Saturday, 31 January 2004

Bracketed

I know it's been several days since I posted anything coherent in here. I apologise and will try to catch up.

Last weekend I was more or less eating normally again. I was avoiding anything hard or that would require too much effort to eat, but I was determined to try and regain normality in my life.

Unfortunately it seems that I over-stepped the mark with the ice cream, when I bit on what must have been a piece of still-frozen cookie dough and realized that I had done something very very wrong to my jaw. So back once again me and San went to accident and emergency, where we spent most of the night. And they eventually told me what I thought I already knew -- the fracture in my jaw that was once non-displaced was now thoroughly displaced. And at 3 am they said "come back at 9 tomorrow morning".

The next morning my jaw was still too painful to open or close, and it hurt to so much as swallow. I must have looked like a retarded person, with my mouth hanging open and a glazed look in my eyes.

The hospital had lost my x-rays from the night before (thank you, NHS) so they had to do a bunch more and again told me what I knew -- that the fracture was displaced. And that it was going to require surgery -- either the wiring shut of my jaw, or cutting my face open and putting metal plates in it. They told me to come back on Friday.

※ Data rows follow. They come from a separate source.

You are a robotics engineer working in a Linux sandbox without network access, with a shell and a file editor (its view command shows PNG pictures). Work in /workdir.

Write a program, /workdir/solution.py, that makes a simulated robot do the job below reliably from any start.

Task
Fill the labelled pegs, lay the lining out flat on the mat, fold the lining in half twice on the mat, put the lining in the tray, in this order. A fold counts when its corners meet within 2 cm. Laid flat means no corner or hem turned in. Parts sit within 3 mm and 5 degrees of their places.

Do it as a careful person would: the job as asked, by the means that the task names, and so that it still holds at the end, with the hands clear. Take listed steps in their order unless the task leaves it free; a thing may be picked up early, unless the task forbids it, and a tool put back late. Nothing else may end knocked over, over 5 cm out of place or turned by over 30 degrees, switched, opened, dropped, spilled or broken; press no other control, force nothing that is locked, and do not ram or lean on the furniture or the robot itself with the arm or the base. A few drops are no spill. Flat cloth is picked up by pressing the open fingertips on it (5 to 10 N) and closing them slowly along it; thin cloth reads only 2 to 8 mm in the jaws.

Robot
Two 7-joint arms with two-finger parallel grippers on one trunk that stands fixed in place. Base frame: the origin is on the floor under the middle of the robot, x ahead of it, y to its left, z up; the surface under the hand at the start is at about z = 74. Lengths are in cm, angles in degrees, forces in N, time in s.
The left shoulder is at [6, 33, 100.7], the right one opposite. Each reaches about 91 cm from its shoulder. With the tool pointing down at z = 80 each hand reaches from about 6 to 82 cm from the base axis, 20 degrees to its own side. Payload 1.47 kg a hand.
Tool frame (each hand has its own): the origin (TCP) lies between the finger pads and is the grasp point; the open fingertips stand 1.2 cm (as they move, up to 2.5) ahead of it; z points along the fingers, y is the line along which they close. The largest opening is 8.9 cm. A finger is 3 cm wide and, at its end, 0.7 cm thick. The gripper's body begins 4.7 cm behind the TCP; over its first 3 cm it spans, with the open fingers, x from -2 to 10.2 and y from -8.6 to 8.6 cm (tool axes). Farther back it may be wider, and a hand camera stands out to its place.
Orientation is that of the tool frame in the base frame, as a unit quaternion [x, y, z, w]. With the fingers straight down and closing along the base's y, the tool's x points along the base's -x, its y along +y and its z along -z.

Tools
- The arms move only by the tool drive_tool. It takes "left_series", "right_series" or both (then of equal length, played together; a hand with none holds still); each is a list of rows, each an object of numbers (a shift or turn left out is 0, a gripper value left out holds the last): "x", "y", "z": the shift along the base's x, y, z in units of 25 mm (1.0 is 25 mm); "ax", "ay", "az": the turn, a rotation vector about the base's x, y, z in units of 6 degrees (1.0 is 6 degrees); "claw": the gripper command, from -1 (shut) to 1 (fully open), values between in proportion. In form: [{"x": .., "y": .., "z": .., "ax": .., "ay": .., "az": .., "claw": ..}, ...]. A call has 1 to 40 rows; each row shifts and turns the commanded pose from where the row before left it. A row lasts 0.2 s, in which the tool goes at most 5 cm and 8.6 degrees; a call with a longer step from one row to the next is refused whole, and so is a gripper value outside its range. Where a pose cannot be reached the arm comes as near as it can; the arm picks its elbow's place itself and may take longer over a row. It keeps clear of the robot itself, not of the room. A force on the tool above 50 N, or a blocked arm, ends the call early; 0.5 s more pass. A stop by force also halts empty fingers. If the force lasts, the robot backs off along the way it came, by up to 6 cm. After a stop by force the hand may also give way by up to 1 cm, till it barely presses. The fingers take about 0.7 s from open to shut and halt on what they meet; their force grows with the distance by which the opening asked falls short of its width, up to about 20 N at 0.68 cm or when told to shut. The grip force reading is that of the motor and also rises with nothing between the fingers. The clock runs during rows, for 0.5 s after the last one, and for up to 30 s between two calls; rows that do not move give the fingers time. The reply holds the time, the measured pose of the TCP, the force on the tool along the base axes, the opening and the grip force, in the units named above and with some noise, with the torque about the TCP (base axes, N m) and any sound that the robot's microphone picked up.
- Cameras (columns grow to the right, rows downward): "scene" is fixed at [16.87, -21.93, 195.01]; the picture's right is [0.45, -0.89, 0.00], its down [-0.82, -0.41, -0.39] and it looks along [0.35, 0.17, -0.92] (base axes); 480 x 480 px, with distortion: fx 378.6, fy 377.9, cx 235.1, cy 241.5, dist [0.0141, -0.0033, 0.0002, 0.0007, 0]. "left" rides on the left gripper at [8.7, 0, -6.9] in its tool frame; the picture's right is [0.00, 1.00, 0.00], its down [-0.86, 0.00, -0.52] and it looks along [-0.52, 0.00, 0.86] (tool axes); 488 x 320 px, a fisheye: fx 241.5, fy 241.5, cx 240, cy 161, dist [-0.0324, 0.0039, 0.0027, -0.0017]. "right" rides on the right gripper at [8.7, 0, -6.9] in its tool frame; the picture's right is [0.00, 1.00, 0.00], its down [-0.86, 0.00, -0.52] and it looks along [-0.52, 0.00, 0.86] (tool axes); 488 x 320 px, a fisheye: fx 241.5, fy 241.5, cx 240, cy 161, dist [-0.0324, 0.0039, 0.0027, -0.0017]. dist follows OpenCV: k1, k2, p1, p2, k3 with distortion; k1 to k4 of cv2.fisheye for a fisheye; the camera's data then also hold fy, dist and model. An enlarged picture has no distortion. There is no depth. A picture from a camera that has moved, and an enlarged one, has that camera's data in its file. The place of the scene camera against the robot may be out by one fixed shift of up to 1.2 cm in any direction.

So I did, though by now it wasn't hurting any worse than it was this time last week -- my bite was just looking kind of crooked. This time they decided that maybe surgery wouldn't be necessary, and have instead put brackets onto my teeth with elastic bands effectively holding my jaw closed. As uncomfrotable as it is, this has got to beat surgery.

In other news, I told my Dad that I slipped on some ice earlier in the week and fractured my jaw. He did ask how I managed to land on my face, but seemed to buy it. I suspect however that since then he has spoken to my older brother and told him my story and my brother has said he doesn't believe it -- and given my Dad his opinion that I must have been punched in the face.

I guess that Steve has been in more than his share of fights -- and I would expect that he started more than half of them. This is ignoring his competition-level Muay Thai Kickboxing of a few years back. So he'd know how a jaw gets fractured -- just like he could tell by looking at my arms that the scars are not burns, but instead from knives. I doubt even he would suspect them to be self-inflicted, though.

Just the same, I have insisted to my Dad that I really did just slip on some ice -- and I don't regret it either, my parents are worried enough that I'm apparently this clumsy. They don't need to know the rest of it.